13. The system of claim 11 , wherein the system is a part of a recording device.

14. The system of claim 11 , wherein the synthesizer module includes a pseudo-random number generator to assist with the synthesis of the first portion of the input audio signal.

15. The system of claim 11 , wherein the signal separator module includes a memory buffer to maintain a segment of the transformed input audio signal for separation into the first portion and the second portion.

16. The system of claim 11 , further comprising: a signal analysis module operable to receive and perform a signal analysis of the transformed recording audio signal to generate a threshold frequency for use by the signal separator module to separate the transformed recording audio signal into the first portion and the second portion.

17. The system of claim 11 , wherein the signal analysis module is a part of one of the first conversion module and the signal separator module.

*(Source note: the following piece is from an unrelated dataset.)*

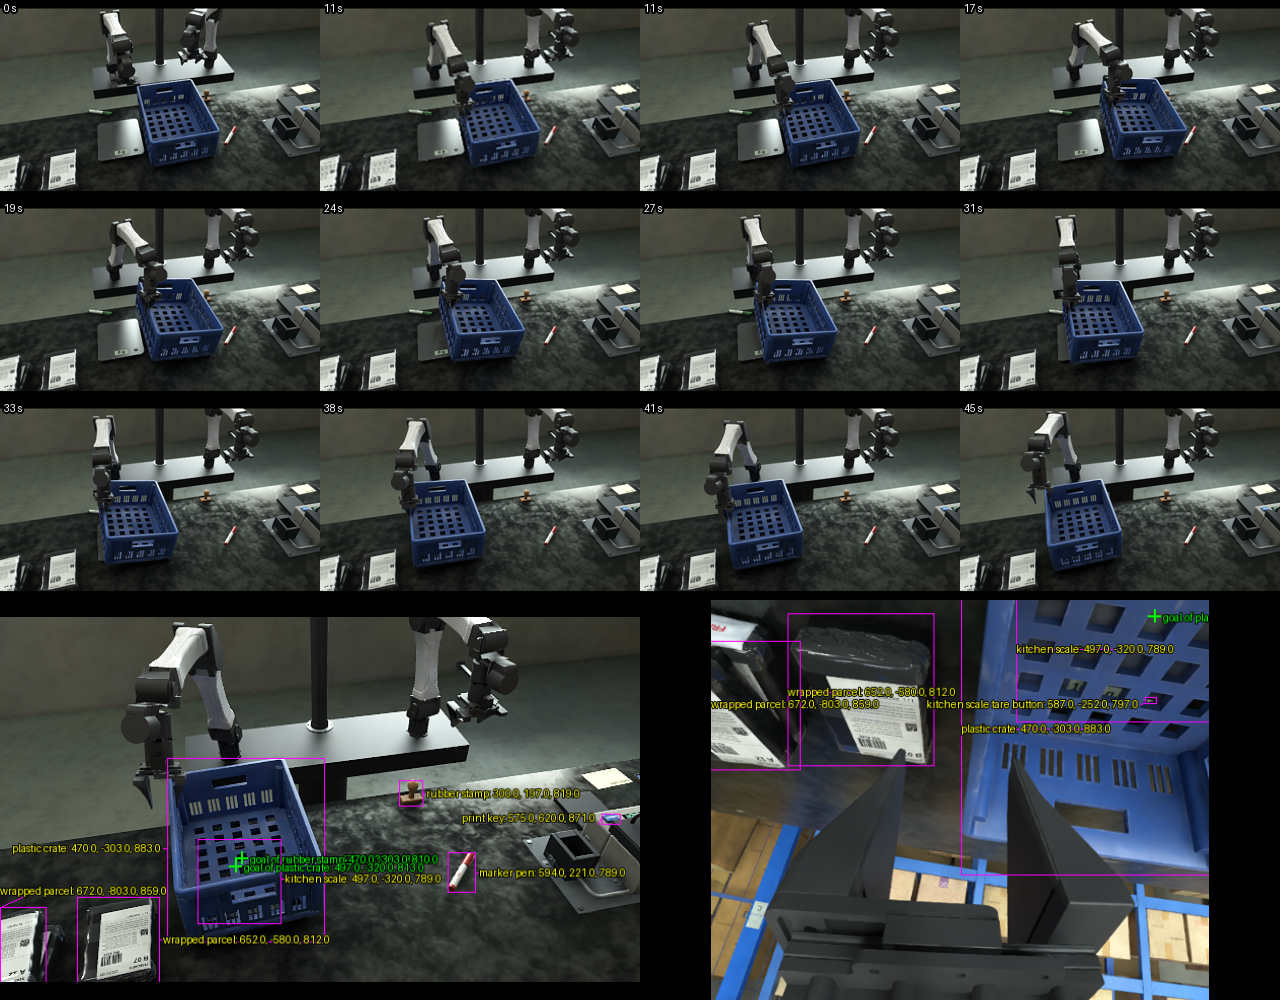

18. A non-transitory computer readable medium on which is encoded program code for reducing audio noise in an audio signal acquisition, the encoded program code comprising: program code for receiving an input audio signal; program code for separating the input audio signal into a high-frequency portion and a low-frequency portion based on a threshold frequency; synthesizing the low-frequency portion to at least reduce any audio noise therein to generate a new low-frequency portion, wherein synthesizing the low-frequency portion comprises: computing an energy level for each of a plurality of segments of the low-frequency portion; separating the plurality of segments of the low-frequency portion into a high-energy level group and a low-energy level group based on the energy levels of the plurality of segments of the low-frequency portion; randomly selecting the energy level for one segment in the low-energy level replacing the energy levels of all the segments in the high-energy level group with the selected energy level to at least reduce any noise therein; combining the high-energy level group having the selected energy levels for the segments therein with the low-energy level group to generate the new low-frequency portion; combining the high-frequency portion and the new low-frequency portion to form a new audio signal representing the input audio signal; and outputting the new audio signal for the audio signal acquisition.

19. The non-transitory computer-readable medium of claim 18 , further comprising: program code for providing a memory buffer for the input audio signal upon receiving.